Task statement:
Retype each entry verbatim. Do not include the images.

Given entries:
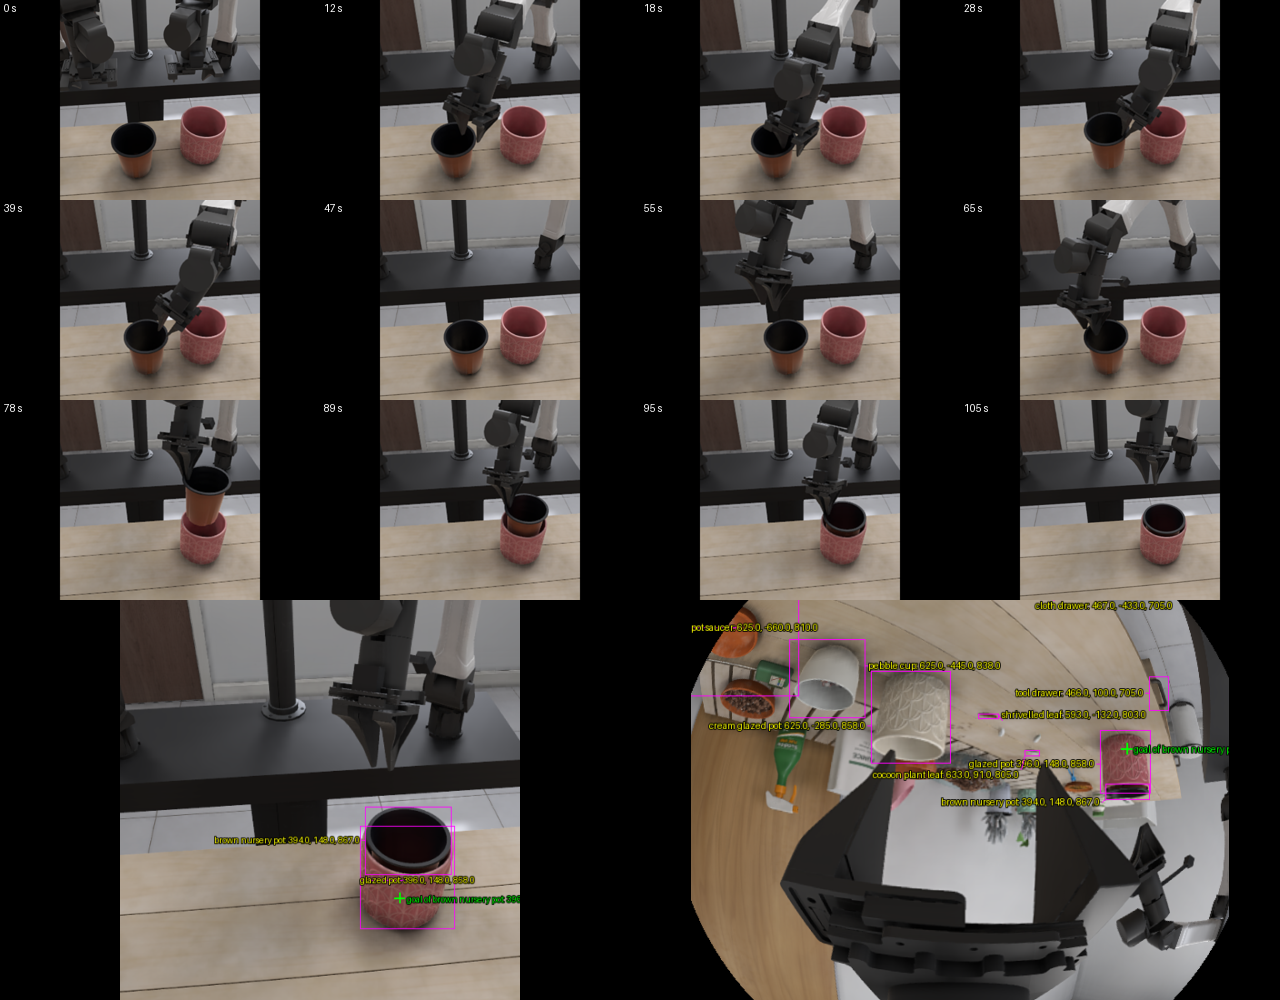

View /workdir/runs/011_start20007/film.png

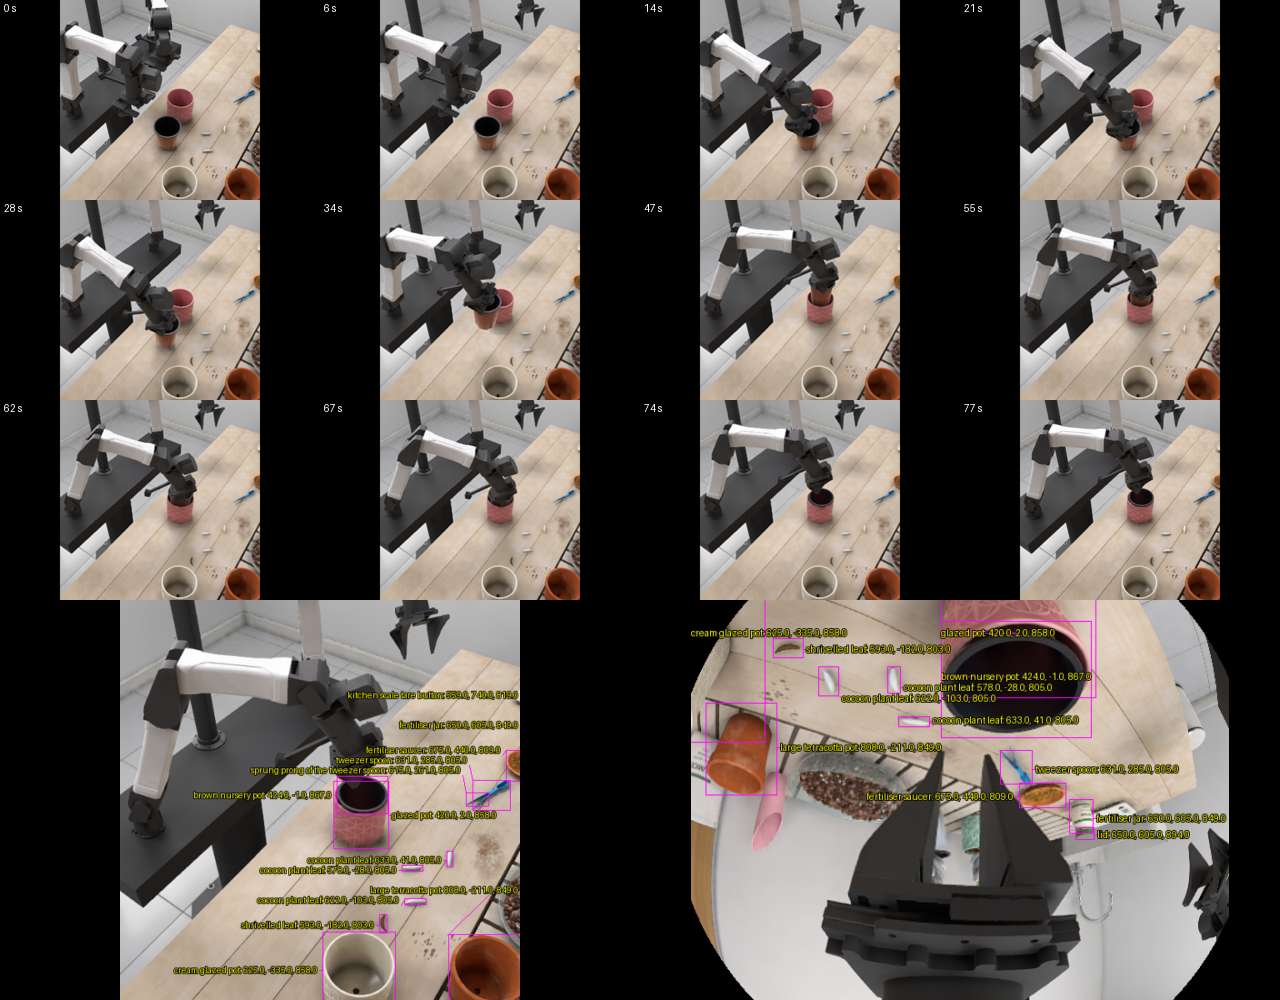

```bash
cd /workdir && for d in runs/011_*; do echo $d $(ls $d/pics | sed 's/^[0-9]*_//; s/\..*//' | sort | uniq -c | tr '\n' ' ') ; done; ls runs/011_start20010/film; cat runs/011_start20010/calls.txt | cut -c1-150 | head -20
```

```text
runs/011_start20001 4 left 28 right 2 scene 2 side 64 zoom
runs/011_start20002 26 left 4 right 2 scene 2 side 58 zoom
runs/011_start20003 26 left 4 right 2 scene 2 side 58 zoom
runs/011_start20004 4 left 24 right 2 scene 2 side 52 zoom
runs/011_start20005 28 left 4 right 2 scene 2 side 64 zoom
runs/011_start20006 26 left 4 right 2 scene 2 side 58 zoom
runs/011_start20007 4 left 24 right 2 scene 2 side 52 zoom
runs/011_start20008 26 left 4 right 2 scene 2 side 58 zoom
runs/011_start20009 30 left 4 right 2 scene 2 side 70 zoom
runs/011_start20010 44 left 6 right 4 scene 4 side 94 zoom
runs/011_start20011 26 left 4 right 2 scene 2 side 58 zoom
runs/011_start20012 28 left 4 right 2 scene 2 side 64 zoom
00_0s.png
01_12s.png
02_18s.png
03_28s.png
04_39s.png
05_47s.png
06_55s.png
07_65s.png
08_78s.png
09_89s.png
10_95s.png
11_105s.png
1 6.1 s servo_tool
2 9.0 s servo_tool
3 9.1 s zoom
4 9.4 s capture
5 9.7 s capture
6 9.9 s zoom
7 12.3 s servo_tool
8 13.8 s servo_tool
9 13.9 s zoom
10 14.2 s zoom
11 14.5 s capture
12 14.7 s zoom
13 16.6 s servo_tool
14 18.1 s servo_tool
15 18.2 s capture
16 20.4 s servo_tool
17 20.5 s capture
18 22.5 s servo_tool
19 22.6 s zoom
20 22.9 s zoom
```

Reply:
View /workdir/runs/011_start20007/film.png


```bash
cd /workdir && for d in runs/011_*; do echo $d $(ls $d/pics | sed 's/^[0-9]*_//; s/\..*//' | sort | uniq -c | tr '\n' ' ') ; done; ls runs/011_start20010/film; cat runs/011_start20010/calls.txt | cut -c1-150 | head -20
```

```text
runs/011_start20001 4 left 28 right 2 scene 2 side 64 zoom
runs/011_start20002 26 left 4 right 2 scene 2 side 58 zoom
runs/011_start20003 26 left 4 right 2 scene 2 side 58 zoom
runs/011_start20004 4 left 24 right 2 scene 2 side 52 zoom
runs/011_start20005 28 left 4 right 2 scene 2 side 64 zoom
runs/011_start20006 26 left 4 right 2 scene 2 side 58 zoom
runs/011_start20007 4 left 24 right 2 scene 2 side 52 zoom
runs/011_start20008 26 left 4 right 2 scene 2 side 58 zoom
runs/011_start20009 30 left 4 right 2 scene 2 side 70 zoom
runs/011_start20010 44 left 6 right 4 scene 4 side 94 zoom
runs/011_start20011 26 left 4 right 2 scene 2 side 58 zoom
runs/011_start20012 28 left 4 right 2 scene 2 side 64 zoom
00_0s.png
01_12s.png
02_18s.png
03_28s.png
04_39s.png
05_47s.png
06_55s.png
07_65s.png
08_78s.png
09_89s.png
10_95s.png
11_105s.png
1 6.1 s servo_tool
2 9.0 s servo_tool
3 9.1 s zoom
4 9.4 s capture
5 9.7 s capture
6 9.9 s zoom
7 12.3 s servo_tool
8 13.8 s servo_tool
9 13.9 s zoom
10 14.2 s zoom
11 14.5 s capture
12 14.7 s zoom
13 16.6 s servo_tool
14 18.1 s servo_tool
15 18.2 s capture
16 20.4 s servo_tool
17 20.5 s capture
18 22.5 s servo_tool
19 22.6 s zoom
20 22.9 s zoom
```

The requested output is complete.